Knight had previously suggested the story would be set during World War II. When the sixth season ended, it was the mid-1930s which meant there would be a time jump, as there had been between every season. Knight’s original plan was for the series timeline to straddle the two world wars.
He will write and produce the film for Netflix, with BBC Films serving as a co-production partner.
Tom Harper, who had previously directed episodes of Peaky Blinders as well as films Wild Rose and Heart of Stone, will helm the movie. Production is expected to commence later this year.
At the time of the film’s confirmation, Knight promised that the film would be “an explosive chapter in the Peaky Blinders story. No holds barred. Full-on Peaky Blinders at war”.
The series premiered in 2013 and its popularity was supercharged when it was added to Netflix internationally. It’s centred on a crime gang in the aftermath of World War I.

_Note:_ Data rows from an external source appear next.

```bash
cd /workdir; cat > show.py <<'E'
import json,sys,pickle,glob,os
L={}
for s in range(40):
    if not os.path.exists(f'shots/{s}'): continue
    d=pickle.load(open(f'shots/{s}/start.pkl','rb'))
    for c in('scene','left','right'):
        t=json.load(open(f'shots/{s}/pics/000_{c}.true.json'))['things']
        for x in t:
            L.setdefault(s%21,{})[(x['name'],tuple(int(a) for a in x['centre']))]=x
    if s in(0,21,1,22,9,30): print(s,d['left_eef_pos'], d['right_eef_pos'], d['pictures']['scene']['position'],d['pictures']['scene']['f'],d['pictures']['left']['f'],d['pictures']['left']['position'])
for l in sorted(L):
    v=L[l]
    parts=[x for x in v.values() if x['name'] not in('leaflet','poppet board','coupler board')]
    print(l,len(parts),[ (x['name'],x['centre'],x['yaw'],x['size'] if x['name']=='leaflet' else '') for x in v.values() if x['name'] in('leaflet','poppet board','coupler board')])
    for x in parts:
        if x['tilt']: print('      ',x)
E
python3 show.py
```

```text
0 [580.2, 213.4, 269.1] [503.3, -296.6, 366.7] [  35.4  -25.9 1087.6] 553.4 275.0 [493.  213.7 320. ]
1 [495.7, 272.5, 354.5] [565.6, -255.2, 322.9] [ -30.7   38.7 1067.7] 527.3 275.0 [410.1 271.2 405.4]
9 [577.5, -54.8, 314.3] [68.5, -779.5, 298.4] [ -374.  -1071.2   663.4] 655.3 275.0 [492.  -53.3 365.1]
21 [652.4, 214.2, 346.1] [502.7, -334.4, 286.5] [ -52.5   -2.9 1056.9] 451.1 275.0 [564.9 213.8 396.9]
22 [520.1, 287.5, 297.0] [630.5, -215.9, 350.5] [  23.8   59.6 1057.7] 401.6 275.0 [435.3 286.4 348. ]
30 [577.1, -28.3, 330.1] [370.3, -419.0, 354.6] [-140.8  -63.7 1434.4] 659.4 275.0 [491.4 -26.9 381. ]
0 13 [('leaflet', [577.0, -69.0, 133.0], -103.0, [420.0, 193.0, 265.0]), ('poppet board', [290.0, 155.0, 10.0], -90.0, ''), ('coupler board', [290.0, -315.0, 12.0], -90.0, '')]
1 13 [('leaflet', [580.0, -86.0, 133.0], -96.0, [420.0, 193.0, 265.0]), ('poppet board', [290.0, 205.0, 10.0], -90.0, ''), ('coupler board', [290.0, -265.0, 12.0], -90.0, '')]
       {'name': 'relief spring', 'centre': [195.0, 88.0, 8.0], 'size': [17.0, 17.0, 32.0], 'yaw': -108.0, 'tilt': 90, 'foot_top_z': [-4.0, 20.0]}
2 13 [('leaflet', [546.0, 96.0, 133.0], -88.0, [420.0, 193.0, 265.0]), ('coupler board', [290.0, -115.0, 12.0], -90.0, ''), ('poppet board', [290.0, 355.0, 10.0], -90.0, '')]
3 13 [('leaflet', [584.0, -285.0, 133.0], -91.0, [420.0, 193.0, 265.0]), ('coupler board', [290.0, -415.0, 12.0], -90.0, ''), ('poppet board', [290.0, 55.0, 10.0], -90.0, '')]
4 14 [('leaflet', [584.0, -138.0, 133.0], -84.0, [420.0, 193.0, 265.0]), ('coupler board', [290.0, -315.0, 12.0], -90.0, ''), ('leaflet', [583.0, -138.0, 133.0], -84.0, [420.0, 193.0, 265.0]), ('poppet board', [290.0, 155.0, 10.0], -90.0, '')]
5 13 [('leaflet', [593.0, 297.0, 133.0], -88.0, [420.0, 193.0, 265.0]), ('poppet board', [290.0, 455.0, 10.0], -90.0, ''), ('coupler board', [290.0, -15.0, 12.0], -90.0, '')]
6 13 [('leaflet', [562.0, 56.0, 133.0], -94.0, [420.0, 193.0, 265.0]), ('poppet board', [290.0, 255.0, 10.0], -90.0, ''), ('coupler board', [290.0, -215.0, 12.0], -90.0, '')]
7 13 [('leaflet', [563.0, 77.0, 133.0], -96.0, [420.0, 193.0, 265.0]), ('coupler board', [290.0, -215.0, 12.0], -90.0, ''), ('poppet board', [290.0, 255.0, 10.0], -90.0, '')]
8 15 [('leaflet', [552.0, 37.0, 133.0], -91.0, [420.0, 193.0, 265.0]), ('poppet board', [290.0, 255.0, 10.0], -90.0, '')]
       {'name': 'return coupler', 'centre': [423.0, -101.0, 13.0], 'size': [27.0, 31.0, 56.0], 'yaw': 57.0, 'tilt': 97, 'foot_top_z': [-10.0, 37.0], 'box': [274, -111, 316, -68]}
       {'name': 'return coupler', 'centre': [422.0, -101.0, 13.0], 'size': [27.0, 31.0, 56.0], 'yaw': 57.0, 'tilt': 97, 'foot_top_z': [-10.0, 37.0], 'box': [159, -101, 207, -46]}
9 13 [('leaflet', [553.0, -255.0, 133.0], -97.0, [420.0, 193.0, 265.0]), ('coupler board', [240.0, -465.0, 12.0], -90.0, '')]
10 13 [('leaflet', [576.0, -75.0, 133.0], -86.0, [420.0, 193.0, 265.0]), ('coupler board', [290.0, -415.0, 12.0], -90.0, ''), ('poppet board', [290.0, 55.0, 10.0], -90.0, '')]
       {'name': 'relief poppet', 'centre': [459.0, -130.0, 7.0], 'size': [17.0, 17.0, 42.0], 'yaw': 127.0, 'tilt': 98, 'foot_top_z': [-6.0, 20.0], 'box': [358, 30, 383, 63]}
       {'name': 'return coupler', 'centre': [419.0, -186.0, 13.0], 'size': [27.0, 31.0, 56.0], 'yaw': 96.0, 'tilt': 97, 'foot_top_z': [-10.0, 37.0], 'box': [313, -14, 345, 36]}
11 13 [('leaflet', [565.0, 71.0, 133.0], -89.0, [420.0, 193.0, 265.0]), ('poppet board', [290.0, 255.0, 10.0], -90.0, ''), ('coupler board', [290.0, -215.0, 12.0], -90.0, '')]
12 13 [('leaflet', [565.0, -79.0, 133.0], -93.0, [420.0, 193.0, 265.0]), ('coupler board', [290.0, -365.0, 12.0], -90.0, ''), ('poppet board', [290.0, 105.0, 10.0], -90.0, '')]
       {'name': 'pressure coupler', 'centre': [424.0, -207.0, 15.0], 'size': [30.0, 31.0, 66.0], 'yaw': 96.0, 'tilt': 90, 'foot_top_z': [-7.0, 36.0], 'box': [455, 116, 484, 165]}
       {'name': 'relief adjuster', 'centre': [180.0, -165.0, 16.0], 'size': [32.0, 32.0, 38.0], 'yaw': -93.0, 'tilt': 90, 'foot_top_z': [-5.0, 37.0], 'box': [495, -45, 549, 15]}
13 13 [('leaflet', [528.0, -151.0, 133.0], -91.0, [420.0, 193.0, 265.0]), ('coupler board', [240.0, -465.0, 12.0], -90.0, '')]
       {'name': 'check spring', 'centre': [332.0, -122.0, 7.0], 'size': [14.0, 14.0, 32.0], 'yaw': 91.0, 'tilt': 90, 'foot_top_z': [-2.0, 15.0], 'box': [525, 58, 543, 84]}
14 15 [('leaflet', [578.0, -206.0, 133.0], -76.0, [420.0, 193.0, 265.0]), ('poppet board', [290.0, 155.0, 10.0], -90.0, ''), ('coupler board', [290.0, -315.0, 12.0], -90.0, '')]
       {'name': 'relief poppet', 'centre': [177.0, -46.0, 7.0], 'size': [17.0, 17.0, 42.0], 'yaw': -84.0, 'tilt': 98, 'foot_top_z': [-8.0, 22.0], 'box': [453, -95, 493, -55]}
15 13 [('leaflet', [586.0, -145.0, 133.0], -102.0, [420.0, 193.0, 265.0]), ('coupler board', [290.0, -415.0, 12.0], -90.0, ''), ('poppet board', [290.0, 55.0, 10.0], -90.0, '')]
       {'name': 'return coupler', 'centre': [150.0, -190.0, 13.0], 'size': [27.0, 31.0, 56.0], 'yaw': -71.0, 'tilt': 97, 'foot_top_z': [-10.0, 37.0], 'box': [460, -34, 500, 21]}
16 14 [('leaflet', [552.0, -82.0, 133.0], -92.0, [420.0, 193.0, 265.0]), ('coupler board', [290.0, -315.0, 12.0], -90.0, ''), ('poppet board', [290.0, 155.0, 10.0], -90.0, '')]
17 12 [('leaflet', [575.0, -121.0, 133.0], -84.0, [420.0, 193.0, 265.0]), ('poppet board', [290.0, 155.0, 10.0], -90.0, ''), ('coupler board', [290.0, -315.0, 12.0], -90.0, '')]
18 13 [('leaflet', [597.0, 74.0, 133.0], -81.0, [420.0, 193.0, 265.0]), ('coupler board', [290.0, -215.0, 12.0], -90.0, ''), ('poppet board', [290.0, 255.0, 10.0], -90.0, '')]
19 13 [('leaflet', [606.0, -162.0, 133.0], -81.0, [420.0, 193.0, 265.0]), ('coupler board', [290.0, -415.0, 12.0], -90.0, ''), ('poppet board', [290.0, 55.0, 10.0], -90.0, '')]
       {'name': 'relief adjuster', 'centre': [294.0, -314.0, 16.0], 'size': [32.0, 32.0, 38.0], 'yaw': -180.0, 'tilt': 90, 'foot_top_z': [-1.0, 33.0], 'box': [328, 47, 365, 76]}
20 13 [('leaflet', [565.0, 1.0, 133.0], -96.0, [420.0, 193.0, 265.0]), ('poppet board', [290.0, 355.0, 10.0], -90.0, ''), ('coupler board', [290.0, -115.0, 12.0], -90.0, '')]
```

Keoghan started his career in Ireland over a decade ago but broke out with an unnerving performance in Yorgos Lanthimos’ Killing of a Sacred Deer in which he played a young man who terrorises a family opposite Nicole Kidman and Colin Farrell.
He followed that up with roles in crime drama American Animals and Christopher Nolan’s war epic Dunkirk, and was in the ensemble of Marvel movie Eternals.
He nabbed an Oscar nomination in Martin McDonagh’s The Banshees of Inisherin, reuniting with Farrell, and gained international attention as the lead of Emerald Fennell’s divisive Saltburn in which he portrayed a young man seemingly from an impoverished background befriending a classmate from an aristocratic family.
On TV, Keoghan has appeared in Chernobyl, Top Boy and Masters of the Air.